A proclamation (Lat. proclamare, to make public by announcement) is an official declaration issued by a person of authority to make certain announcements known. Proclamations are currently used within the governing framework of some nations and are usually issued in the name of the head of state. A proclamation is (usually) a non-binding notice.

A general distinction is made between official proclamations from states and state organs with a binding character and proclamations from political-social groups or organizations, both of which try to win over the mood of those addressed. In addition, the procedure of proclaiming the beginning of a rule over a certain ruling territory is called a proclamation. For example, on July 26, 1581, the Proclamation of Dutch Independence was signed which led to the creation of the Dutch Republic in 1588, formally recognized in 1648 by the Peace of Münster.

The announcement of the intention to marry two people, the bidding, was referred to as a "proclamation" because it was done by reading out a corresponding text during the service.

In the cities, laws, ordinances, etc. were "proclaimed" up to modern times so that they would become known and effective.

== United States ==

The president of the United States communicates information on holidays, commemorations, special observances, trade, and policy through proclamations. After the president signs a proclamation, the White House sends it to the Office of the Federal Register (OFR). The OFR numbers each proclamation consecutively as part of a series and publishes it in the daily Federal Register shortly after receipt.

== United Kingdom ==
In English law, a proclamation is a formal announcement ("royal proclamation"), made under the great seal, of some matter which the King-in-Council or Queen-in-Council desires to make known to his or her subjects: e.g., the declaration of war, or state of emergency, the statement of neutrality, the summoning or dissolution of Parliament, or the bringing into operation of the provisions of some statute the enforcement of which the legislature has left to the discretion of the king or queen in the announcement. Proclamations are also used for declaring bank holidays and the issuance of coinage.

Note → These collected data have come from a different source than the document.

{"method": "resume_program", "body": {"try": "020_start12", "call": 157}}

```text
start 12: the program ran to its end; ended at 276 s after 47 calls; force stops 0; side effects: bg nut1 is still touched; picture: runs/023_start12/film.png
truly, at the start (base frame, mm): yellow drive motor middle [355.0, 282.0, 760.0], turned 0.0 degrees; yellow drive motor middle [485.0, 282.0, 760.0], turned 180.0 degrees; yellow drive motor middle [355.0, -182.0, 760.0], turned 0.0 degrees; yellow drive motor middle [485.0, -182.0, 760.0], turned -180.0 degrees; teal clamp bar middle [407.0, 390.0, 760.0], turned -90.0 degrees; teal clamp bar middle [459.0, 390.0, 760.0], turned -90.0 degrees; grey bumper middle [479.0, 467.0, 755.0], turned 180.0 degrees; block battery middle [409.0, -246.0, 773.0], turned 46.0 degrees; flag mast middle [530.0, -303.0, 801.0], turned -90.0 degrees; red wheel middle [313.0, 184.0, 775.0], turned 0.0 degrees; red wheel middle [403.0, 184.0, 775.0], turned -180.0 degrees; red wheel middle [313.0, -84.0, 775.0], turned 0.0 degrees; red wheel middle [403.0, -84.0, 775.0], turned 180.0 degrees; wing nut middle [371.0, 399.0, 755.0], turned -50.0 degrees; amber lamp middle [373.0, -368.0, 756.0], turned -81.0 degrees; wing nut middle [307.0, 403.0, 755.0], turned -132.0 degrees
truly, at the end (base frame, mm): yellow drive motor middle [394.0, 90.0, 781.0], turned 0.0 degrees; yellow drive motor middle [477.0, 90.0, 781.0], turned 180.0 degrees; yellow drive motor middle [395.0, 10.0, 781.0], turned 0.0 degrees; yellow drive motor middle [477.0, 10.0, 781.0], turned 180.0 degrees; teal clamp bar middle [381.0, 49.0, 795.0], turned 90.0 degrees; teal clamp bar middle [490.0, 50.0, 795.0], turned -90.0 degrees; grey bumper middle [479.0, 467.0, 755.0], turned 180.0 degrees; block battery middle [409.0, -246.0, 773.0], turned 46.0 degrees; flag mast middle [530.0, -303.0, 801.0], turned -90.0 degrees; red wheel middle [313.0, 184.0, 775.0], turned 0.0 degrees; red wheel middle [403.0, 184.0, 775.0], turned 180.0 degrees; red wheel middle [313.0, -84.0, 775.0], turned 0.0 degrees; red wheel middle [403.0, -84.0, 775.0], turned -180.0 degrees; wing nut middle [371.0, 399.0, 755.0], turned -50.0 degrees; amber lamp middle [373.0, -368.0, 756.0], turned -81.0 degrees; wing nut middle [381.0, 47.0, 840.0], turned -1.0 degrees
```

Royal proclamations of this character, made in furtherance of the executive power of the Crown, are binding on the subject, "where they do not either contradict the old laws or tend to establish new ones, but only confine the execution of such laws as are already in being in such matter as the sovereign shall judge necessary" (Blackstone's Commentaries, ed. Stephen, ii. 528; Stephen's Commentaries, 14th ed. 1903, ii. 506, 507; Dicey, Law of the Constitution, 6th ed., 51). Royal proclamations, which, although not made in pursuance of the executive powers of the Crown, either call upon the subject to fulfil some duty which they are by law bound to perform, or to abstain from any acts or conduct already prohibited by law, are lawful and right, and disobedience to them (while not of itself a misdemeanour) is an aggravation of the offence (see charge of Chief Justice Cockburn to the grand jury in R v. Eyre (1867) and Case of Proclamations 1610, 12 Co. Rep. 74).

The Crown has from time to time legislated by proclamation; and the Statute of Proclamations 1539 provided that proclamations made by the king with the assent of the council should have the force of statute law if they were not prejudicial to "any person's inheritance, offices, liberties, goods, chattels or life". But this enactment was repealed by the Treason Act 1547; and it is certain that a proclamation purporting to be made in the exercise of legislative power by which the sovereign imposes a duty to which the subject is not by law liable, or prohibits under penalties what is not an offence at law, or adds fresh penalties to any offence, is of no effect unless itself issued in virtue of statutory authority (see also Order in Council).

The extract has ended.